Karena tidak semua gen menghasilkan polipeptida, di sisi lain gen juga dapat menghasilkan
mRNA, fRNA, rRNA, sRNA.

REVIEW HIPOTESIS 1 GEN 1 POLIPEPTIDA


Hipotesis ini tidak disetujui/berlaku pada semua organisme dikarenakan paradigm molecular
genetic dapat berubah.
PERTANYAAN
1. Pada hipotesis 1 gen 1 polipeptida peneliti menyimpulkan bahwa hipotesis ini tidak
disetujui/berlaku bagi semua organisme, apakah dalam hal ini dibutuhkan hipotesis baru
yang dapat berlaku bagi semua organisme ?
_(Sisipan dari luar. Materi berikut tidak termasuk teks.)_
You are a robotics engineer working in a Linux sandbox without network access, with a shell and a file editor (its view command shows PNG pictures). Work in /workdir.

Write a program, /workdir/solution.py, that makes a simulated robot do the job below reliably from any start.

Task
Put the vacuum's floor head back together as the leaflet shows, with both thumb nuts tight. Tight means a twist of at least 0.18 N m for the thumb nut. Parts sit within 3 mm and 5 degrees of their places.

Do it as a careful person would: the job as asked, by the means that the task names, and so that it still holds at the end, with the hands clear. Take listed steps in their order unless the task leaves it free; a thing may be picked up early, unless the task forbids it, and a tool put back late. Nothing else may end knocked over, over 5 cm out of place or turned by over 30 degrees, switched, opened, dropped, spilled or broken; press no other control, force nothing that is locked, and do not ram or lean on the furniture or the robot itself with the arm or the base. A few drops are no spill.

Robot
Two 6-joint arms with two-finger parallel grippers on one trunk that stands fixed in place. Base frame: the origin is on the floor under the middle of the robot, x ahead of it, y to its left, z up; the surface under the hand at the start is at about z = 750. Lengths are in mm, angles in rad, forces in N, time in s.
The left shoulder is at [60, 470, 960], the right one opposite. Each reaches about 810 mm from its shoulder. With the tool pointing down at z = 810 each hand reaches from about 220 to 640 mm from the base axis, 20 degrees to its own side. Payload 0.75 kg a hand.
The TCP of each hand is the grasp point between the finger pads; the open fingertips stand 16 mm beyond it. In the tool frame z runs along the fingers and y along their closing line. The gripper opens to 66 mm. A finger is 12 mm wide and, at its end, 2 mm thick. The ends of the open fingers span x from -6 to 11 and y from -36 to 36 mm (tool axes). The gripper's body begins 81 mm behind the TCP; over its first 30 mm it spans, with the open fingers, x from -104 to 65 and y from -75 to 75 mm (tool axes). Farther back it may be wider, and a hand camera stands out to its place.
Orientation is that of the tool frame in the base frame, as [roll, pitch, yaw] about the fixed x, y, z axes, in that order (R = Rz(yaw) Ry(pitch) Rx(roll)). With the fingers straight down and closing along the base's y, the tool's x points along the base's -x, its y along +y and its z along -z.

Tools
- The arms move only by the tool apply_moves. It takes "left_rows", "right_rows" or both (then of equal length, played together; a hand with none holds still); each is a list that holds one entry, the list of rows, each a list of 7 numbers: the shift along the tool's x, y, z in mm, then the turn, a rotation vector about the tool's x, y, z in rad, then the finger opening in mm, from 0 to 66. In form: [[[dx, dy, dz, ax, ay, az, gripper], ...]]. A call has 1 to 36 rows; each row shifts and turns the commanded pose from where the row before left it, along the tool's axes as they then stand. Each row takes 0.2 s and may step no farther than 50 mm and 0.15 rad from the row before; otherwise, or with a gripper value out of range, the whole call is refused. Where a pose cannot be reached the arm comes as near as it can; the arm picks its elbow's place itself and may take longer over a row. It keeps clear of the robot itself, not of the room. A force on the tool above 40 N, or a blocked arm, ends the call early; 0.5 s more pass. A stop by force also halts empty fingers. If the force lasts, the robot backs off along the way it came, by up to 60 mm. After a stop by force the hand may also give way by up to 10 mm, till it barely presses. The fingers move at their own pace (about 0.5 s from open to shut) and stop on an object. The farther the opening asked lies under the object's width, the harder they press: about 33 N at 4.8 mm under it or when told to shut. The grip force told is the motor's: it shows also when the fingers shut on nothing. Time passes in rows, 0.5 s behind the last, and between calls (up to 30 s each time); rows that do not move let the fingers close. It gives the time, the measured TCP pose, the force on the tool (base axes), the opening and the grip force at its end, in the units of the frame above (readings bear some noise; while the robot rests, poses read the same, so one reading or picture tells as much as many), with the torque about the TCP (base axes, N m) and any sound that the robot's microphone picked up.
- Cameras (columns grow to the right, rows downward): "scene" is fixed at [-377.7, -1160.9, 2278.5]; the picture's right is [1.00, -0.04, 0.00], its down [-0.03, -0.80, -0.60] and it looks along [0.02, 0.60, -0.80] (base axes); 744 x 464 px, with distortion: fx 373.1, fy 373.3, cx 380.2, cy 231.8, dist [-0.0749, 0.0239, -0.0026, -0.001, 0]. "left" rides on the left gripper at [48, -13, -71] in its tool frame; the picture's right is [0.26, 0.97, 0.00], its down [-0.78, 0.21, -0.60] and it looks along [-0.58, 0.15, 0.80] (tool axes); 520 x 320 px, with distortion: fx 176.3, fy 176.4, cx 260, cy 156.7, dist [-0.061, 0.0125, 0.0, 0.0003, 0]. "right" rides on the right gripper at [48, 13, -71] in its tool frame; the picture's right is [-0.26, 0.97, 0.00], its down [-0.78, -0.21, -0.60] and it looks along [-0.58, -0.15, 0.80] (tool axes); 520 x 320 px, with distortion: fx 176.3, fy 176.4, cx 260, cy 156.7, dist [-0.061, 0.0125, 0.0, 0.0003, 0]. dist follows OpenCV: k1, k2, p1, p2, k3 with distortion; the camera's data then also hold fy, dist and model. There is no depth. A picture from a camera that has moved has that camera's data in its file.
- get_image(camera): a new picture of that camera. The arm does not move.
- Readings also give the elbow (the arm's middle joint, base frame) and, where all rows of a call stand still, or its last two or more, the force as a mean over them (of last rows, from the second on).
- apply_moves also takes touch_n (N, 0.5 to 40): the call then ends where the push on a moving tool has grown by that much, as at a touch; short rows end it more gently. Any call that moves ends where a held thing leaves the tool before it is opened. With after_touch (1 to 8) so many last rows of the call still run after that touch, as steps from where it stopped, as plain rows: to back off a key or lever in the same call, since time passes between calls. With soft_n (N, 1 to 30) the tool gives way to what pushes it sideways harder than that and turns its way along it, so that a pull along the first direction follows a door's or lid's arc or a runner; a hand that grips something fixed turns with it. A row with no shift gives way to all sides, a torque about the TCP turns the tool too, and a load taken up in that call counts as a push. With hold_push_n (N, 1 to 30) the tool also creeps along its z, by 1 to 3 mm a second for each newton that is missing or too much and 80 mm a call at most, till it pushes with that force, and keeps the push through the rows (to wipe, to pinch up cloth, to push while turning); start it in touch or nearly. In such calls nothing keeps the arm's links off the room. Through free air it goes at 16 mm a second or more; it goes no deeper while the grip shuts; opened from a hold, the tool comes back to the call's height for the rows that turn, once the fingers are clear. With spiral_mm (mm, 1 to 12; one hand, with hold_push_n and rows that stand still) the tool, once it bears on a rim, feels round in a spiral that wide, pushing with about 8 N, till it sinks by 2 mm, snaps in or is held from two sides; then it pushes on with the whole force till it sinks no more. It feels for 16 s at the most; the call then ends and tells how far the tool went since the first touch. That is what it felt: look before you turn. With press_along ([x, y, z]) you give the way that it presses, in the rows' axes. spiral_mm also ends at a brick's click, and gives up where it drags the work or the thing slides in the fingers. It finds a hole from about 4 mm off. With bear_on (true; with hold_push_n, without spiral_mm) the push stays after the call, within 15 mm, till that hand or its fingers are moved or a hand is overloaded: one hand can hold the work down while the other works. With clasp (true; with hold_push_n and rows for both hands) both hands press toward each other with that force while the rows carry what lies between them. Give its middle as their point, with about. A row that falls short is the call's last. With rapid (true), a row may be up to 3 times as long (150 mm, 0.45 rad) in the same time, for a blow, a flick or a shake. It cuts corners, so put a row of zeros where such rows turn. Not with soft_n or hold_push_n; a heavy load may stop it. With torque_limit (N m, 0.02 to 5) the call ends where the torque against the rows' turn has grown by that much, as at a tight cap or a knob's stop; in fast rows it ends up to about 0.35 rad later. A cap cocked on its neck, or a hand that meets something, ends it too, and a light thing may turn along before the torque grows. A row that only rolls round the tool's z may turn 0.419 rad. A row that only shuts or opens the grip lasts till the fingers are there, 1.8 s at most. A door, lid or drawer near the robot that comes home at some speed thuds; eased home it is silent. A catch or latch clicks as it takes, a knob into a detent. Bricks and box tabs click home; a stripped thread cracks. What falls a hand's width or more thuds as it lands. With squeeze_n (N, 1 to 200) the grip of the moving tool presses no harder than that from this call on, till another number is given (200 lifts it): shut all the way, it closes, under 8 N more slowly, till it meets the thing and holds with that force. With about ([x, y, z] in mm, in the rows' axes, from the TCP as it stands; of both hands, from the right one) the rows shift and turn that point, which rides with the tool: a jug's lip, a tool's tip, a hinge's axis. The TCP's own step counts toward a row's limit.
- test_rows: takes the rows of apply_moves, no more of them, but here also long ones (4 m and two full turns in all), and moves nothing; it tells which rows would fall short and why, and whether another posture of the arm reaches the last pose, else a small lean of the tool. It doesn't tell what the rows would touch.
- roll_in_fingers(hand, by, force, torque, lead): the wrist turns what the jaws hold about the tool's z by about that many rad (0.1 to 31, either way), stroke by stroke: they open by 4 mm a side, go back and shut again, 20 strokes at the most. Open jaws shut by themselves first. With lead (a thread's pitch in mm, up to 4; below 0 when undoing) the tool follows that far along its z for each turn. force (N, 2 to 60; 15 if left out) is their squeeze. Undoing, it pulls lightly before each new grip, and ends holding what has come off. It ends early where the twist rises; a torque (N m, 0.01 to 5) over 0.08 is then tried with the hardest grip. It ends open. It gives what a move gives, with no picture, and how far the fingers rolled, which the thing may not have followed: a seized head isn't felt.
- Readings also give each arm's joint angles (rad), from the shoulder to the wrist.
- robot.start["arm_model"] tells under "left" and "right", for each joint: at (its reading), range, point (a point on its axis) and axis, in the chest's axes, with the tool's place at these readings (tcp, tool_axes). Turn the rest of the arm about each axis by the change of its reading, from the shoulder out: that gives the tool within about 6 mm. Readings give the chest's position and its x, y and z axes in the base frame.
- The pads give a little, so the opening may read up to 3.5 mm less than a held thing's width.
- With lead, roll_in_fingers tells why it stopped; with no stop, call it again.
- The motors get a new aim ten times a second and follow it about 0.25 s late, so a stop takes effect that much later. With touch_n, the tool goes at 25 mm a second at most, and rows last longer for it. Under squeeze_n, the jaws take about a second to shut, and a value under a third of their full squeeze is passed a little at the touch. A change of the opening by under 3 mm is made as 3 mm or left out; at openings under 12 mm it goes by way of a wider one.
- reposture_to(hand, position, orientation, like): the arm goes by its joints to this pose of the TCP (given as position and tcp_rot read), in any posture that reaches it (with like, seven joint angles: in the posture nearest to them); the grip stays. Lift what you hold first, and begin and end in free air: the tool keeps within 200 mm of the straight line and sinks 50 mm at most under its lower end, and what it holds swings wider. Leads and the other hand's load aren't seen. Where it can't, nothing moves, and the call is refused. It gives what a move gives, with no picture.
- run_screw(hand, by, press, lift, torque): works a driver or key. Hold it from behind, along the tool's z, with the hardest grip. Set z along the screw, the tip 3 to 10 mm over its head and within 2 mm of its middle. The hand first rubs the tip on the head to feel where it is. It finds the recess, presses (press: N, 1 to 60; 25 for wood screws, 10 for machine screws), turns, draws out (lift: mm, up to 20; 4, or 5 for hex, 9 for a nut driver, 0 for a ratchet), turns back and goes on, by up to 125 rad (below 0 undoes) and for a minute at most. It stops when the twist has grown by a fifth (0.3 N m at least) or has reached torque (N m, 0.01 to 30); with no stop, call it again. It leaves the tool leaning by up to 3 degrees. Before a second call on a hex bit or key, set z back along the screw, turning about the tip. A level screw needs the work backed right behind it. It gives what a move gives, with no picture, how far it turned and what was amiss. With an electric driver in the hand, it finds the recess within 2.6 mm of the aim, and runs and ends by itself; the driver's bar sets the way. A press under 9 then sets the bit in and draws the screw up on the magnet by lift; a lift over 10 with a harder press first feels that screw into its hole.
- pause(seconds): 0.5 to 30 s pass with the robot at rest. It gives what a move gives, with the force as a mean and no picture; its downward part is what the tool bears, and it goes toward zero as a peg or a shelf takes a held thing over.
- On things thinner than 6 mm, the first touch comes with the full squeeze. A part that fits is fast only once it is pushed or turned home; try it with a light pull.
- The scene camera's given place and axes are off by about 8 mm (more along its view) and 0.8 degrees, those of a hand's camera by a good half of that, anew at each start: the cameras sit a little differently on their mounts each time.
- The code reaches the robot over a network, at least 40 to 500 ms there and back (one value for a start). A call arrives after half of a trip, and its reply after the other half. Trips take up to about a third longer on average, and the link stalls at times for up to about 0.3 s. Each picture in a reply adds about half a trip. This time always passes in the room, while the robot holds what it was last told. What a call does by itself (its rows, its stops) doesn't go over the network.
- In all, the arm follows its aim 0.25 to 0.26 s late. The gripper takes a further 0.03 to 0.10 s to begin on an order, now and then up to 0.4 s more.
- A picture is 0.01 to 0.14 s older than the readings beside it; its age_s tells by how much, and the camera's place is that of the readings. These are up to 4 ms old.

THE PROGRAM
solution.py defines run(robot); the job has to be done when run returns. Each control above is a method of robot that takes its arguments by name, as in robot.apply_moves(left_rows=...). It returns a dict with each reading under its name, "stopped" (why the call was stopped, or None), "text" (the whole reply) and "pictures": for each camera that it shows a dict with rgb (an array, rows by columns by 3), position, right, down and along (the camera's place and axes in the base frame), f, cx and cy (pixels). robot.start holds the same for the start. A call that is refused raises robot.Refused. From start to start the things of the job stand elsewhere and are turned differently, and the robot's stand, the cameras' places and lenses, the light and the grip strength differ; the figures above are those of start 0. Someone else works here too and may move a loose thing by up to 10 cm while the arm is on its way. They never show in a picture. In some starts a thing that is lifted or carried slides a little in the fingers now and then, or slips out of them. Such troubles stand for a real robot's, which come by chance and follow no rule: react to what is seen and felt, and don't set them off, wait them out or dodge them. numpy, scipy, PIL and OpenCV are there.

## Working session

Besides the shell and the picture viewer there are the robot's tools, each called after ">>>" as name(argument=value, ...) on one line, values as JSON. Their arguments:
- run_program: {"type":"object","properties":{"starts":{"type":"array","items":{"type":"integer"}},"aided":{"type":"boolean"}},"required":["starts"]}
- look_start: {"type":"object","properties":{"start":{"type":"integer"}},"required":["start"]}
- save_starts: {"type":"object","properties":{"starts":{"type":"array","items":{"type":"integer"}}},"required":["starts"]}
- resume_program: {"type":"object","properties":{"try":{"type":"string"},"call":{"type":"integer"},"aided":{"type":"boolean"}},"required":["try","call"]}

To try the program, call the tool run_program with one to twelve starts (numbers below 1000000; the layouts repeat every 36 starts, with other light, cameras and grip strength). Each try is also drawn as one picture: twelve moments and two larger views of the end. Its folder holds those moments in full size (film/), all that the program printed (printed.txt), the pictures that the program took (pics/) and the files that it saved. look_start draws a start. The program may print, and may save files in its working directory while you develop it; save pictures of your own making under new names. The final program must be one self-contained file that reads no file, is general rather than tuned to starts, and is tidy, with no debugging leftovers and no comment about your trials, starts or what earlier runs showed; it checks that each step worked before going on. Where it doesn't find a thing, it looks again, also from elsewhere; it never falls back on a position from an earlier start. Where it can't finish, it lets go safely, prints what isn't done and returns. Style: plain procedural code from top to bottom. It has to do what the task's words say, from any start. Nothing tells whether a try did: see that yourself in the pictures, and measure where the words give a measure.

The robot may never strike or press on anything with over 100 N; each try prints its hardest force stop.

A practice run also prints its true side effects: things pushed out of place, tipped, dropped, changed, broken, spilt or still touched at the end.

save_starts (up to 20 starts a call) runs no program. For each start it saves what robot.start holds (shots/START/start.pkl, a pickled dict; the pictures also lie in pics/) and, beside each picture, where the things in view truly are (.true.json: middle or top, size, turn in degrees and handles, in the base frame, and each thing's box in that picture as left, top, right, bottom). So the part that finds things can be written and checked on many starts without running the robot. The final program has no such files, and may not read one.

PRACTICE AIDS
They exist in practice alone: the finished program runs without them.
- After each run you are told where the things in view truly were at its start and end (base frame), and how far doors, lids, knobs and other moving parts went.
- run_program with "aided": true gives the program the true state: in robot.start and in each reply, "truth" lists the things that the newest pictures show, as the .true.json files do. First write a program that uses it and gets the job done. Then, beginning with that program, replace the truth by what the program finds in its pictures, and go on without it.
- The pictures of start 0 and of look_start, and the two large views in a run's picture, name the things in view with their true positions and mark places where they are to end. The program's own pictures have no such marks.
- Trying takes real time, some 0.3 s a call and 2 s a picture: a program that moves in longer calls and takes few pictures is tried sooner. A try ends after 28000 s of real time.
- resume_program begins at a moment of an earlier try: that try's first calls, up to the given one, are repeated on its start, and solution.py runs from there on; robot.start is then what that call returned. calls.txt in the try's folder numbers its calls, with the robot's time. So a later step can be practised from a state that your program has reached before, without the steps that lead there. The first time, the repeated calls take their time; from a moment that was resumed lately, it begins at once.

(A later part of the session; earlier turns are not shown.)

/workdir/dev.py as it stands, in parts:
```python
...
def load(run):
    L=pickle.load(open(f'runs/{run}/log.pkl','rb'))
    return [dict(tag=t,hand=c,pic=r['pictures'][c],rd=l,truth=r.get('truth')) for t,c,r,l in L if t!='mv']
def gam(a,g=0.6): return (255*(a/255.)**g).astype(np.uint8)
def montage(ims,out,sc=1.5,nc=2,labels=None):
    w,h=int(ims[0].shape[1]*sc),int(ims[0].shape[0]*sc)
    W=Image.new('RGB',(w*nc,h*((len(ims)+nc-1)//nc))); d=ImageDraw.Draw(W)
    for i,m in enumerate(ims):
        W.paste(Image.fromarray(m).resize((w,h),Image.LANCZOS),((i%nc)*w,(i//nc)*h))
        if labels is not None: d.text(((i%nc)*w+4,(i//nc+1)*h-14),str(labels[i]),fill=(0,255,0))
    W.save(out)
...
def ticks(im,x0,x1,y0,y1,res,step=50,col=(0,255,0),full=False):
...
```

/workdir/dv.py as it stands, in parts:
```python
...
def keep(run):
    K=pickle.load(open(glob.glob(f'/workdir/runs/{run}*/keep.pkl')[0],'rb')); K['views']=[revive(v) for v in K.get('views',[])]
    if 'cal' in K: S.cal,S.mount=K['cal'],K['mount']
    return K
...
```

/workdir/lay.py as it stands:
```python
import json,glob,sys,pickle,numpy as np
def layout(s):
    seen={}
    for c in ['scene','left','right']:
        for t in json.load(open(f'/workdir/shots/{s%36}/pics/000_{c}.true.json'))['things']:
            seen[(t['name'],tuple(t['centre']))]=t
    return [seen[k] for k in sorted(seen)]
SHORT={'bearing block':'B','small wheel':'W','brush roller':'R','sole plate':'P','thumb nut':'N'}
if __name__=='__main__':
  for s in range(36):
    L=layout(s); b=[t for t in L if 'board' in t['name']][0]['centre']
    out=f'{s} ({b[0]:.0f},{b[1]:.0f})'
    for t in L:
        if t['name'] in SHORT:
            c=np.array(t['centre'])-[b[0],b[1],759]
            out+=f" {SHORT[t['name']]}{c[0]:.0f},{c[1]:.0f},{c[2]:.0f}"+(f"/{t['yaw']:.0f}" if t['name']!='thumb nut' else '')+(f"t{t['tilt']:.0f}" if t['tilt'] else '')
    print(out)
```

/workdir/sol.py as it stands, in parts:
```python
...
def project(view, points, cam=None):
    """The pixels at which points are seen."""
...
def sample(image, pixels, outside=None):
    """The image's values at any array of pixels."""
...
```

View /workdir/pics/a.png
Jawaban: Tidak, karena paradigma molecular genetic dapat selalu berubah apabila dibuat
hipotesis baru maka hal itu tidak akan berlaku dalam jangka yang lama
2. Mengapa hipotesis satu gen satu polipeptida tidak cocok pada semua organisme dari virus
dan juga organisme eukariotik?
Jawab: Hal tersebut dikarenakan tidak semua bagian dari gen ditranskrip mejadi mRNA
coding yang bertanggung jawab untuk biosintesis polipeptida. Misalnya pada eukariot,
terdapat gen yang mengkode pembentukan tRNA, rRNA, dan snRNA yang merupaka
produk akhir. Hipotesis satu gen-satu polipeptida tidak cocok untuk organisme eukariotik,
adanya lebih dari satu alternatif penyambungan ekson transkrip mRNA gen dalam
organisme eukariotik merupakan suatu bukti secara langsung dan eksplisit bahwa salah satu
kode gen mRNA dapat menentukan lebih dari satu jenis polipeptida.